Ser associativista ou estar em uma associação não garante o sucesso, mas a chance de alcançá-lo é muito maior

O ambiente corporativo no Brasil é alvo constante de reclamações dos empresários brasileiros. Mas observo que muitos desses estão à procura de uma solução mágica de prosperidade, esperando que os governantes diminuam a carga tributária ou proponham uma lei que beneficie seu segmento de atuação, que o dólar desvalorize quando precisar importar alguma matéria-prima ou produto, ou que valorize quando precisar exportar, por exemplo. E isso é um problema muito sério.

Divido o mundo empresarial em dois grupos: os empresários que vivem em um constante processo de vitimização, assim, se a empresa não vai bem, a culpa do insucesso é do governo, do mercado, da crise etc.

Por outro lado, temos os empresários que são protagonistas de seus negócios, buscando dentro das suas competências soluções para os desafios. Vítimas enxergam tudo como problema; protagonistas enxergam desafios. E isso com certeza faz toda a diferença na vida.

Mas como encarar os desafios? Para os empresários, sobretudo das pequenas e médias empresas, a saída é buscar se associar a agrupamentos, que podem ser no modelo de franquia, licenciamento de marca ou de associativismo. Independentemente do formato, sem dúvida nenhuma a junção de várias empresas em torno de um objetivo comum aumenta a possiblidade de êxito.

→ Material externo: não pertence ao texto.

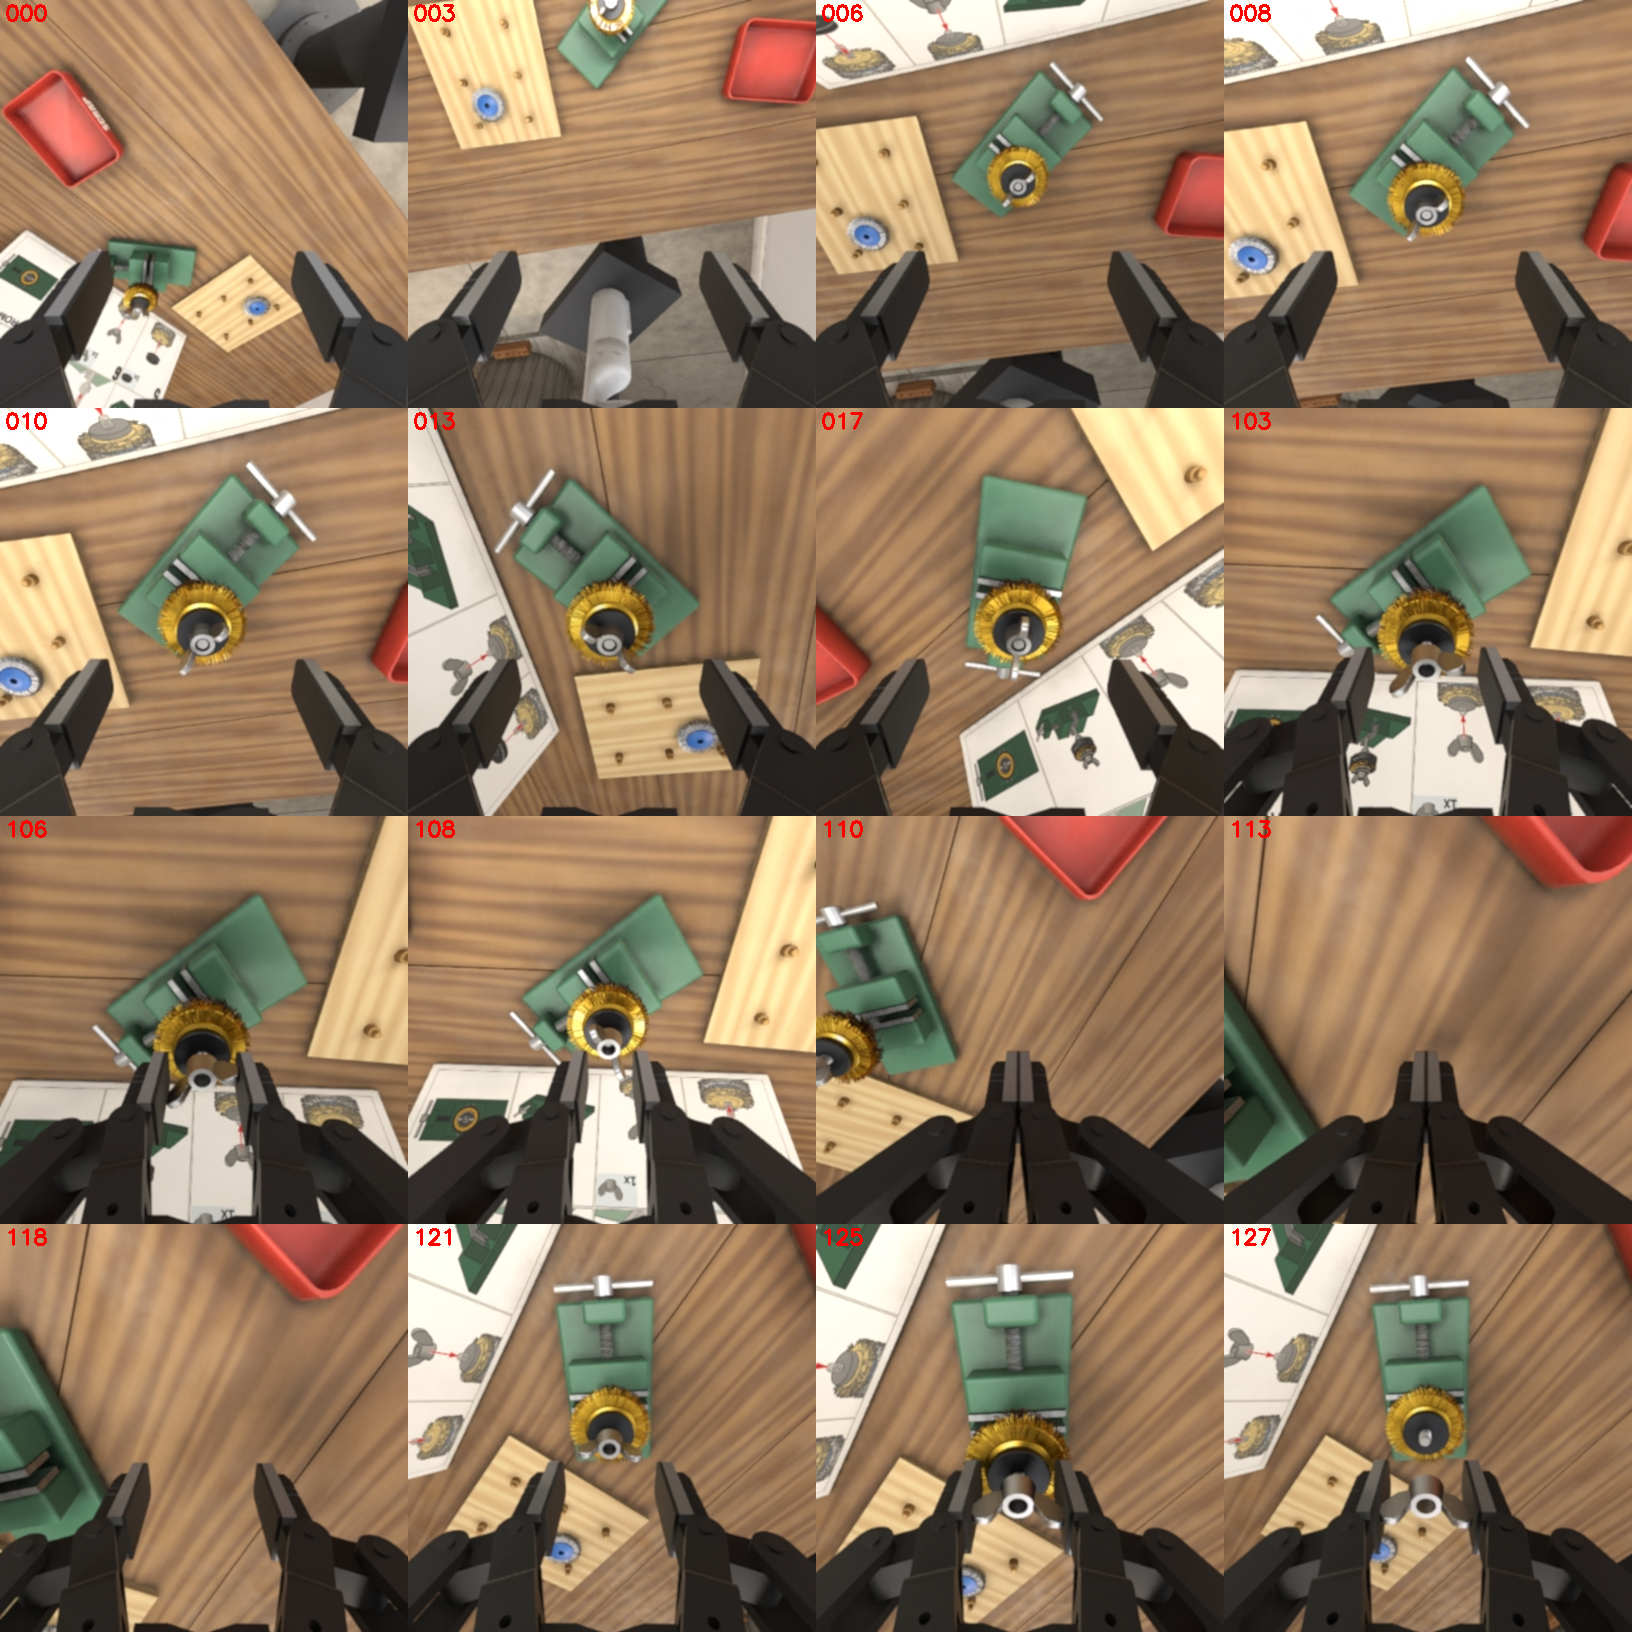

Entre os benefícios está o fato desses empresários passarem a conviver de uma forma mais efetiva e afetiva entre si, uma vez que eram, até então, concorrentes, o que faz com que sejam mais empreendedores. Outro ponto importante é que essas empresas unem forças para compras em conjunto, possuem ações de marketing compartilhadas e administração profissionalizada, entre outros aspectos.

Mesmo no associativismo também temos empresários vítimas e empresários protagonistas, e lidar com essa situação é o maior desafio dos dirigentes das associações empresariais. Nos agrupamentos ou redes – como preferir denominar –, a melhoria individual e coletiva dos participantes e suas empresas é visível.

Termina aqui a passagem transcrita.